Sunset Riders is basically Contra, but in the Wild West, and with a greater emphasis on shootin’ over jumpin’.
Honestly, that’s really all there is to be said for it — but in a sense, that’s all that needs to be said. Contra is an incredible game, so any game which is at least partially similar to it (so long as it changes up its gameplay a bit, and maybe throws in a few horsies) is also destined for greatness.
Yet Sunset Riders, while popular, doesn’t stand in the annals of history alongside Contra as a great example of the Jesus-Christ-this-is-so-hard-why-do-I-only-die-after-one-shot side-scrolling genre. Why?
Hit the jump, and we’ll see if we can figure this out.
Four bounty hunters — two armed with pistols, two armed with shotguns — set off to collect the rewards on the most notorious criminals in the whole of the old west. Gunplay and horse riding ensues.
As I said, it’s basically Wild Wild Contra (or Metal Slug, depending on which game you feel best exemplifies the run-and-gun genre). Rather than focusing on a myriad of powerups or giving the player the ability to jump around as if he were an Olympic gymnast, however, Sunset Riders focuses much more on the player’s ability to shoot quickly, and in the right direction.
The player’s jump isn’t particularly high and really not that great for dodging bullets, and the player himself presents a pretty large target.
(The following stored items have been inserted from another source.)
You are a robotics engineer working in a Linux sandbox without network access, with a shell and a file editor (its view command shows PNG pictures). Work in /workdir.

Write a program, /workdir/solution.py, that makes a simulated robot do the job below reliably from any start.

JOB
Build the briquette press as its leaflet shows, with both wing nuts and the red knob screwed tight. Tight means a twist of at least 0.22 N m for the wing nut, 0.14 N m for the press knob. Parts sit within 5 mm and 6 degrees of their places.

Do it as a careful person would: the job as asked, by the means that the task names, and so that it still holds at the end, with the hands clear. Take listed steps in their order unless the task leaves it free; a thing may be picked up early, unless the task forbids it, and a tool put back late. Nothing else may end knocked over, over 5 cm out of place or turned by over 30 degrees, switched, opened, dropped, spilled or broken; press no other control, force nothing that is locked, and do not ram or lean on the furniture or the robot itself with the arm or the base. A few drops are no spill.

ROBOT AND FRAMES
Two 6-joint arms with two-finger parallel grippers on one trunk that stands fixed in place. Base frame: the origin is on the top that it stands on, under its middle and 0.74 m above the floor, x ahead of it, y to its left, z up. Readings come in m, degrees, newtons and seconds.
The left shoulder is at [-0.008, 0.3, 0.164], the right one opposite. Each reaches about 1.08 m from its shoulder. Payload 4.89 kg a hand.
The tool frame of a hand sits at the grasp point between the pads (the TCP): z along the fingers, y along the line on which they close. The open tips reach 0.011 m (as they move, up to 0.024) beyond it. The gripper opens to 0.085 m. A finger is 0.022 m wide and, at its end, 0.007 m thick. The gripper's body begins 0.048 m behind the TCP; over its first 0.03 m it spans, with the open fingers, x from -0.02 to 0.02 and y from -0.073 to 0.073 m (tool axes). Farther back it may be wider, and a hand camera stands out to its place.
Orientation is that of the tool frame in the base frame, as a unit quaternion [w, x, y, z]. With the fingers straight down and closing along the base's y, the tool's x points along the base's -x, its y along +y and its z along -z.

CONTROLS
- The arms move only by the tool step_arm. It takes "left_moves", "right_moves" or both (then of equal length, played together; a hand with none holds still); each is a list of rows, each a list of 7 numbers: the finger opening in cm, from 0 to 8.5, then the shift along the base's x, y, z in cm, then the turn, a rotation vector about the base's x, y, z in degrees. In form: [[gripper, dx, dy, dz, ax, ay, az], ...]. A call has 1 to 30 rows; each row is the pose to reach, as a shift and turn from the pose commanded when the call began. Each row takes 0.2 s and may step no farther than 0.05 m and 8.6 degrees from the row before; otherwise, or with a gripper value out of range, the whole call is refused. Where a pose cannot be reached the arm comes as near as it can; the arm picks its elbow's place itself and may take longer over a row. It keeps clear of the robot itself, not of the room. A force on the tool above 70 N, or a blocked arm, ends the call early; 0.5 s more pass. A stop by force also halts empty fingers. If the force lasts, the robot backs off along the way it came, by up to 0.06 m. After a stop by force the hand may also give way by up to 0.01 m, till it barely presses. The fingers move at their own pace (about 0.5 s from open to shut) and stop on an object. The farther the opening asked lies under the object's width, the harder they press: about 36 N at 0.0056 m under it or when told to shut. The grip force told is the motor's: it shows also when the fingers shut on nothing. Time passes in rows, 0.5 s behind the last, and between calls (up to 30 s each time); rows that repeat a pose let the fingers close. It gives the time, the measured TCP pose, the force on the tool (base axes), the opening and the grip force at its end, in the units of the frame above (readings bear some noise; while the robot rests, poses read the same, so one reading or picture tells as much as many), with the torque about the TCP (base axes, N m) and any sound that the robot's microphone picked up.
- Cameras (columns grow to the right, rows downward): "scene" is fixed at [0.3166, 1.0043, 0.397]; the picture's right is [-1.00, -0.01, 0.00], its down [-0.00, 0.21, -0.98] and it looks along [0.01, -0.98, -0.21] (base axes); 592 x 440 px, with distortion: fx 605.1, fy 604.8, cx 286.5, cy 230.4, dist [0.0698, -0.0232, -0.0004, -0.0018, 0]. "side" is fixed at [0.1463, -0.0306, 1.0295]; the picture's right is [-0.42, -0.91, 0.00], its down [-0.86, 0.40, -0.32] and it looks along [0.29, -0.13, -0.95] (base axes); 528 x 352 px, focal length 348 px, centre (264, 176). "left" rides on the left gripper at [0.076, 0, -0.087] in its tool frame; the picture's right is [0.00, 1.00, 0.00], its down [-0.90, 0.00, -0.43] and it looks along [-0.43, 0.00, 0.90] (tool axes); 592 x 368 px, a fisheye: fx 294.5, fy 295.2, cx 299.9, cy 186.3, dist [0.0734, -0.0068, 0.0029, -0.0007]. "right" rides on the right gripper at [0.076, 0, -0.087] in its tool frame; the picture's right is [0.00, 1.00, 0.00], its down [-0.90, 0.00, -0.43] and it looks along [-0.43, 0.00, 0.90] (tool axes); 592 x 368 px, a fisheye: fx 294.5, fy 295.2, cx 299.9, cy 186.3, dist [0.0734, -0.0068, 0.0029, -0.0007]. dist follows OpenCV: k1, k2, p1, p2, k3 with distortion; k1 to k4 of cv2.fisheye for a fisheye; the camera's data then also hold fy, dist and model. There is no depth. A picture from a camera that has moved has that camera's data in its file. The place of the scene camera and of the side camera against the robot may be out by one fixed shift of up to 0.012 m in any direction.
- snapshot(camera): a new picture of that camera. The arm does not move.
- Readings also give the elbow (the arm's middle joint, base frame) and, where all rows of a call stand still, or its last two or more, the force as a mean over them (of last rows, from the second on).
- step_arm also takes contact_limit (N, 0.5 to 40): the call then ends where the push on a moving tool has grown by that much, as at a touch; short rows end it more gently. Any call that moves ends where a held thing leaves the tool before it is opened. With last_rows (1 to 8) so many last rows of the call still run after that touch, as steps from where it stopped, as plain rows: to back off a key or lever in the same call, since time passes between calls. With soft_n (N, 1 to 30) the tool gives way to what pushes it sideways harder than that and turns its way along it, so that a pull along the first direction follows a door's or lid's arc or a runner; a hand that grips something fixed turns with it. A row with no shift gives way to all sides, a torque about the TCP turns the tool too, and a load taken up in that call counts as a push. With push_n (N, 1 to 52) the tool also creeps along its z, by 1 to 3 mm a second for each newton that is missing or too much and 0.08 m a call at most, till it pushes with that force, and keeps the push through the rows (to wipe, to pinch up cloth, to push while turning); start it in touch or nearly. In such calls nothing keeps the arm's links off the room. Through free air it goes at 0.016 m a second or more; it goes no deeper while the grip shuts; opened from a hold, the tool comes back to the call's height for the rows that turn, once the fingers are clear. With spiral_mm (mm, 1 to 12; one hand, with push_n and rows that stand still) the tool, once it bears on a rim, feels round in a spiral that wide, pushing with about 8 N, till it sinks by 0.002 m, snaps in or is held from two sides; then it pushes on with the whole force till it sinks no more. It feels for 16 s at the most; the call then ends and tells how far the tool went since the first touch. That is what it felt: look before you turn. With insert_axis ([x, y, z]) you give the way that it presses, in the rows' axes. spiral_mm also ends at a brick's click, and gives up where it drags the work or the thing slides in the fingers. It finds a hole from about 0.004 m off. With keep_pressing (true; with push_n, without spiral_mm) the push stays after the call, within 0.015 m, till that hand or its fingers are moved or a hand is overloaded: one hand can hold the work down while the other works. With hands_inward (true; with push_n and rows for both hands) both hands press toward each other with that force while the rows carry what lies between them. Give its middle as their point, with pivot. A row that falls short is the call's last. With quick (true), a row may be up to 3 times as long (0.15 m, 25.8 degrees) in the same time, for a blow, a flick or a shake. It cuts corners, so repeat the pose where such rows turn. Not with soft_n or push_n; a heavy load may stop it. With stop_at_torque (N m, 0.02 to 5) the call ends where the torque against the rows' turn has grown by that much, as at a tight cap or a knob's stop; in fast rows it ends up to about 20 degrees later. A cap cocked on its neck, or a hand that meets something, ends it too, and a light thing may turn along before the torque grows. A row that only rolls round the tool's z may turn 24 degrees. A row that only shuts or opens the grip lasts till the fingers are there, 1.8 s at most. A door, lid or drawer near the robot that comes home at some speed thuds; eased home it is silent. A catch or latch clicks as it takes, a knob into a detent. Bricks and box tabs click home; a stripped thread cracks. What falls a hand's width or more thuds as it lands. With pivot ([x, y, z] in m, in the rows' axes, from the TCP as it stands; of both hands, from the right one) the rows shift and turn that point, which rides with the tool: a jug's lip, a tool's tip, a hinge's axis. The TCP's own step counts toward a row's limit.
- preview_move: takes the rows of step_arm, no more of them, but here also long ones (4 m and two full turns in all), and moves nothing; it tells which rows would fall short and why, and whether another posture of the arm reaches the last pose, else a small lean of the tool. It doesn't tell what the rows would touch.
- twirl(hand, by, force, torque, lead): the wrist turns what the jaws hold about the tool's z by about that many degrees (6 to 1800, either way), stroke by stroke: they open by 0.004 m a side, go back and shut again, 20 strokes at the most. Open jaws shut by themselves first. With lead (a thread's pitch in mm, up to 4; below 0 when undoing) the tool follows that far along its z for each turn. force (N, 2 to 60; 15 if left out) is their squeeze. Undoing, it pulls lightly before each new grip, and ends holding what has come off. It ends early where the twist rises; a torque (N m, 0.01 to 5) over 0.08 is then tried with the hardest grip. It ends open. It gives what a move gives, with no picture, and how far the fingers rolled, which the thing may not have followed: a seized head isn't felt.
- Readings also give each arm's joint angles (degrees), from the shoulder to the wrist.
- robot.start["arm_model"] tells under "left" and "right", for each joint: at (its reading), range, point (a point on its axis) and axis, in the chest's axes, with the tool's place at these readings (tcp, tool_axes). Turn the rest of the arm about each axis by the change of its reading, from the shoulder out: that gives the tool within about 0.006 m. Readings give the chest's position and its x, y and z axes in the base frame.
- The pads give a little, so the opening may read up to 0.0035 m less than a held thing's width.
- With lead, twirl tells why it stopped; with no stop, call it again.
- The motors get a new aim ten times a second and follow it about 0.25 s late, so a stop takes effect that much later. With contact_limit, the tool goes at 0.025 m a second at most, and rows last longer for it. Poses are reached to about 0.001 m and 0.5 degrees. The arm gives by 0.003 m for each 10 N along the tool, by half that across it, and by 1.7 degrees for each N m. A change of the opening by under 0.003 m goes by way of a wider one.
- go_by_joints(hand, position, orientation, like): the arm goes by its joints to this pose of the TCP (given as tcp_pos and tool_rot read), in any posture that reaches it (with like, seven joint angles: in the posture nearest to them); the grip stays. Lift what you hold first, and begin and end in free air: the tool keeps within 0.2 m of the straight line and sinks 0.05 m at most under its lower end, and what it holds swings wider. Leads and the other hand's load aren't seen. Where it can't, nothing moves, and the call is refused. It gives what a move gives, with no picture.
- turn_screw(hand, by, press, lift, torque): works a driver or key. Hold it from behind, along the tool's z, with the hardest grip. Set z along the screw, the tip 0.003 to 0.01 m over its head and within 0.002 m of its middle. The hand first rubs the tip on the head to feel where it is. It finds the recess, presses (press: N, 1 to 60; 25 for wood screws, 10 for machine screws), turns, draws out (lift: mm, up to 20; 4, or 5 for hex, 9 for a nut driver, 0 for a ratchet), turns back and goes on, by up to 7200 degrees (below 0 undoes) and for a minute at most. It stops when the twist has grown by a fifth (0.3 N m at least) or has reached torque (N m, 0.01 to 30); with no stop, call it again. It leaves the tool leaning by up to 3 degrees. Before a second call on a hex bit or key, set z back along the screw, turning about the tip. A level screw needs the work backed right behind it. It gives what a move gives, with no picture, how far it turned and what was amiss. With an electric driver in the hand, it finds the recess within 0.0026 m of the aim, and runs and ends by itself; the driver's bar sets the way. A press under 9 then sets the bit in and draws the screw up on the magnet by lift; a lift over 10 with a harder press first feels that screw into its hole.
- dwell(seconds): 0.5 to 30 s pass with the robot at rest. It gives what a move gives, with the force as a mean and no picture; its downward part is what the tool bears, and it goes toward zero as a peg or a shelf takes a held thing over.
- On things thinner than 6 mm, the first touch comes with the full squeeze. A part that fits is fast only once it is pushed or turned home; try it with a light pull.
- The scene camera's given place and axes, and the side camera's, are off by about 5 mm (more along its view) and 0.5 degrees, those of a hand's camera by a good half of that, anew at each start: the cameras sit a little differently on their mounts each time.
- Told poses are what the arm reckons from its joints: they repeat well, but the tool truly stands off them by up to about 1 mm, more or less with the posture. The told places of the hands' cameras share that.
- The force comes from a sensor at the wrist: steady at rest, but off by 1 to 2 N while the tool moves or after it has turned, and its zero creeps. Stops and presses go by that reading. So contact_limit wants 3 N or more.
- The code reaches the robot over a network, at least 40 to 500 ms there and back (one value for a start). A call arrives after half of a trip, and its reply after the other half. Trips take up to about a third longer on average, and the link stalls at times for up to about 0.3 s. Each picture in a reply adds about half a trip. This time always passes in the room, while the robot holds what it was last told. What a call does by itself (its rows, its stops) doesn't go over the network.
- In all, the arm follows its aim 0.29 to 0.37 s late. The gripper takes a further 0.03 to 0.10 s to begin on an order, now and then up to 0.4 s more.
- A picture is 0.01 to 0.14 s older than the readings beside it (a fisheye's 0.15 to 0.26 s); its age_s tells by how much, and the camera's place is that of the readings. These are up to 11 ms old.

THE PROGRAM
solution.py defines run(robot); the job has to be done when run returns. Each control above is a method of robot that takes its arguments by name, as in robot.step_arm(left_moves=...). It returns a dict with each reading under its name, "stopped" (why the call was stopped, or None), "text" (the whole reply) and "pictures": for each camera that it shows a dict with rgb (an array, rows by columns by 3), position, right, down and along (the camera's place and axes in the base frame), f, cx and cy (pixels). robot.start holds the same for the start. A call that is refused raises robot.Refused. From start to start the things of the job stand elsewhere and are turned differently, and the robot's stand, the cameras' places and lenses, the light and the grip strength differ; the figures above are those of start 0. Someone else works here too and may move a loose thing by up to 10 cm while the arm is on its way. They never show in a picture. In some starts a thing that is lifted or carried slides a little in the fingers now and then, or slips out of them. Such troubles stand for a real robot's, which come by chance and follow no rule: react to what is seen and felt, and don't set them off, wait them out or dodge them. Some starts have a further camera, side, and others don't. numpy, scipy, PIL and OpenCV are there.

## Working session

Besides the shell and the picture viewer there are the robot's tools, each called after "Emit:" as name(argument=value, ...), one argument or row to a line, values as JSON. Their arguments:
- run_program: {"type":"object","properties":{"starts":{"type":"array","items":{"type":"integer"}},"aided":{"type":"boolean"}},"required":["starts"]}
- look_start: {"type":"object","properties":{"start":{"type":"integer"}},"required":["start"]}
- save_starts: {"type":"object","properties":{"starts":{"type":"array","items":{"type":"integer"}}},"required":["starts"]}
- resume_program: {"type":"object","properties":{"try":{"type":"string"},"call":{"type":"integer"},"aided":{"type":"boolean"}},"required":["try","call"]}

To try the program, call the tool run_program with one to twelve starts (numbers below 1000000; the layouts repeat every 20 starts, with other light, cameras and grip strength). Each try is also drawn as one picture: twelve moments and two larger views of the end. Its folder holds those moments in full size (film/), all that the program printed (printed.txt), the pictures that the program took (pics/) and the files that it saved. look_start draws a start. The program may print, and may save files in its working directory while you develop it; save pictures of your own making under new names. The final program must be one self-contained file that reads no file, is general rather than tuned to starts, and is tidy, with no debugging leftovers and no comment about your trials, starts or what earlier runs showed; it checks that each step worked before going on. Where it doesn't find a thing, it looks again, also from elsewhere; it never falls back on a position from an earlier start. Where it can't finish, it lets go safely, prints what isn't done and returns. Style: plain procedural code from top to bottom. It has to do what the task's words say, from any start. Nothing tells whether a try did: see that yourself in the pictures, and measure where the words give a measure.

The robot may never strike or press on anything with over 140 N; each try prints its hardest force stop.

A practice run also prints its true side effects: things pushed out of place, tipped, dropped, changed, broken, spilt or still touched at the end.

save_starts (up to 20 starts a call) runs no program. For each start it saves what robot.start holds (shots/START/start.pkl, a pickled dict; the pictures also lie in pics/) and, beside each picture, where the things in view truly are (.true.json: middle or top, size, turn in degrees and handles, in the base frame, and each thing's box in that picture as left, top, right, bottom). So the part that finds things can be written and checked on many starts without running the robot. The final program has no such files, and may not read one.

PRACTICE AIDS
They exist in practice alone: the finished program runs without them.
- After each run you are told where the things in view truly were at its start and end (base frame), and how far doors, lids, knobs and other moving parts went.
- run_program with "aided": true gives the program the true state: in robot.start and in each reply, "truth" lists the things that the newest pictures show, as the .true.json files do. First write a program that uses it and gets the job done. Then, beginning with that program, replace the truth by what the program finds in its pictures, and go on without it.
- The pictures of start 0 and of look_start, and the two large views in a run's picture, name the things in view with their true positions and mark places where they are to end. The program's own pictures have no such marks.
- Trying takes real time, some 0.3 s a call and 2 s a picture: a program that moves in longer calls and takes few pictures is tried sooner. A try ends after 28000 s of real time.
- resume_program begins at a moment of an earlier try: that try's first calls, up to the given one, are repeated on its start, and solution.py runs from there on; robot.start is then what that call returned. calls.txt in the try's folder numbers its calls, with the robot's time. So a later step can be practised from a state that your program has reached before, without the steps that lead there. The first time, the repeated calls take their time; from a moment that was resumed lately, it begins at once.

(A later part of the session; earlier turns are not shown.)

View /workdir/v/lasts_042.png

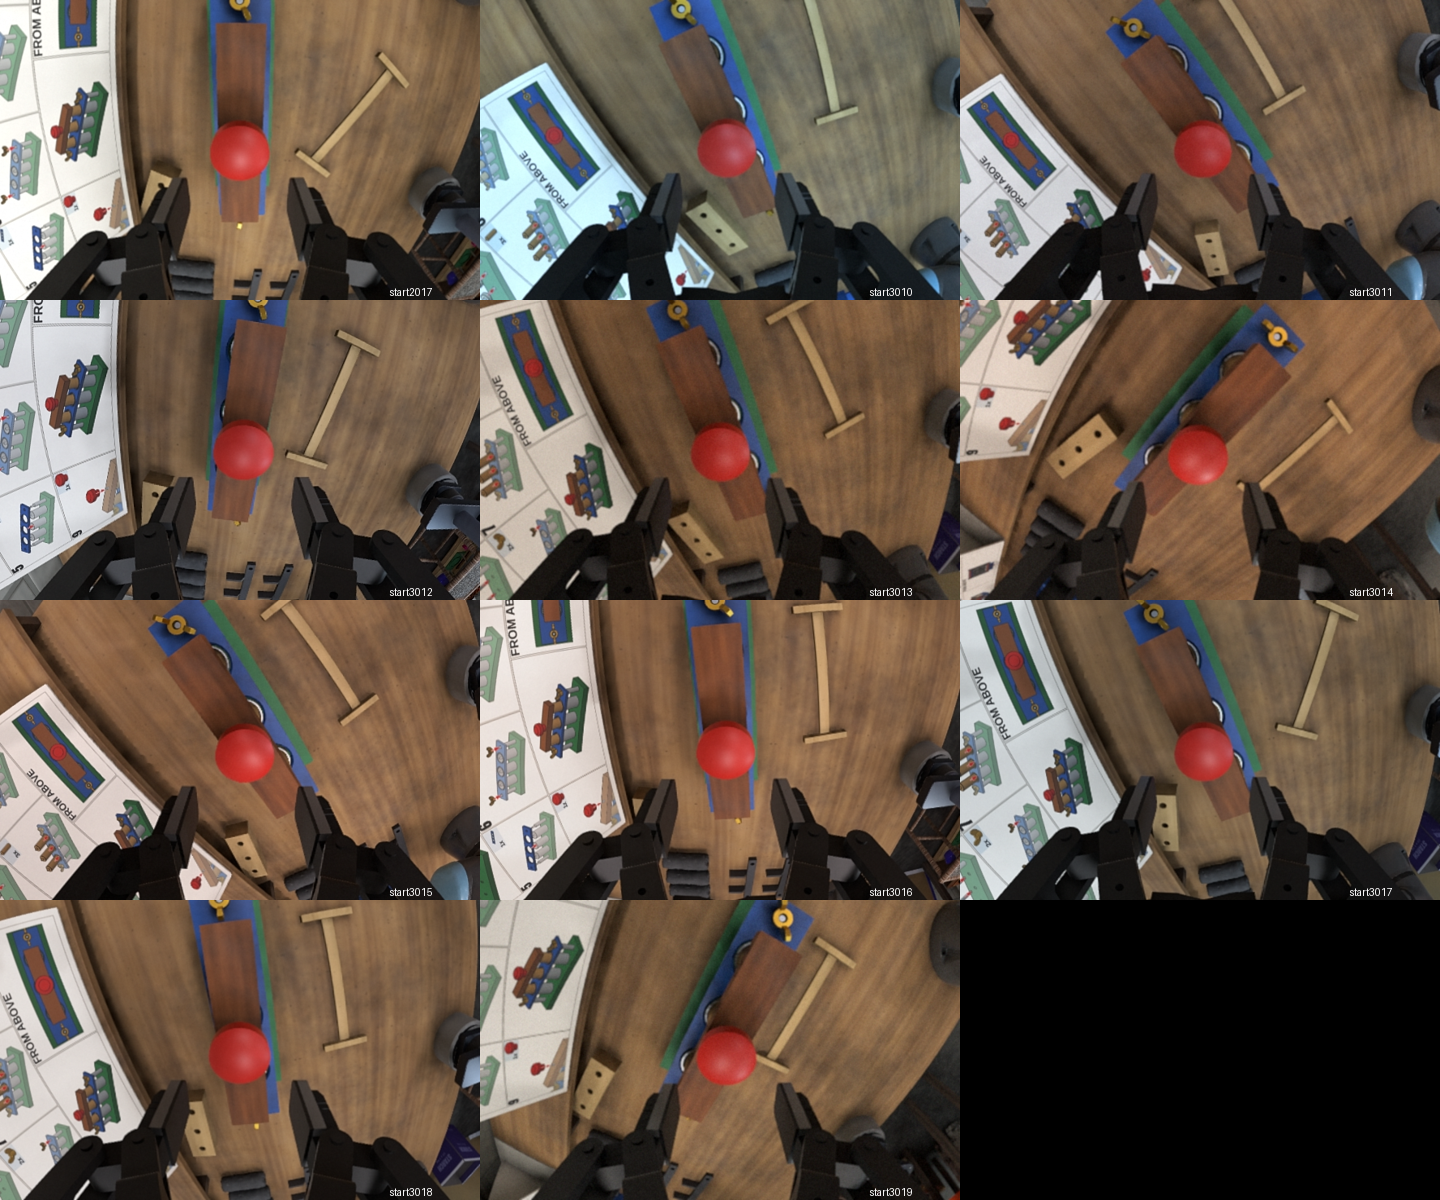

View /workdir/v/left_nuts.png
The key is to shoot your enemies before they even get a chance to squeeze a shot off at you — and should they happen to, it’s often harder to dodge their fire than simply running in one direction or jumping in another. This means that the enemies don’t really fire as often, and their bullets travel a lot slower. To be completely honest, I’m not sure if this makes Sunset Riders easier or harder than Contra. I’m tempted to say easier, if only because you can get from the first level to the last pretty easily so long as you’ve got 30 lives, but, on the other hand, the final boss is so balls-crunchingly difficult (the player is permanently surrounded by no fewer than five baddies, all of whom fire in different directions, and will respawn almost immediately after being killed) that I’m tempted to give Riders a little more credit.
Sunset Riders has a few extras which set it apart from other run-and-gun titles. Firstly, the two different initially available to the player can have quite an impact on the gameplay; do you want a more accurate pistol with a speedy firing rate, or do you want a slower shotgun with an incredibly large spread? Powerups allow the player to dual-wield and engage in permanent rapid fire mode, but those are the only powerups in the game. The focus is on you, and your gunsmanship (it’s a word). Additionally, after levels 2 and 5, the player can play through a first-person shooter minigame; baddies pop up on the screen, and (using the joystick in the arcade, or the d-pad on the SNES) the player has to shoot as many as possible within a time limit. Not a really big deal, but they provide a fun change of pace from the side-scrolling gameplay.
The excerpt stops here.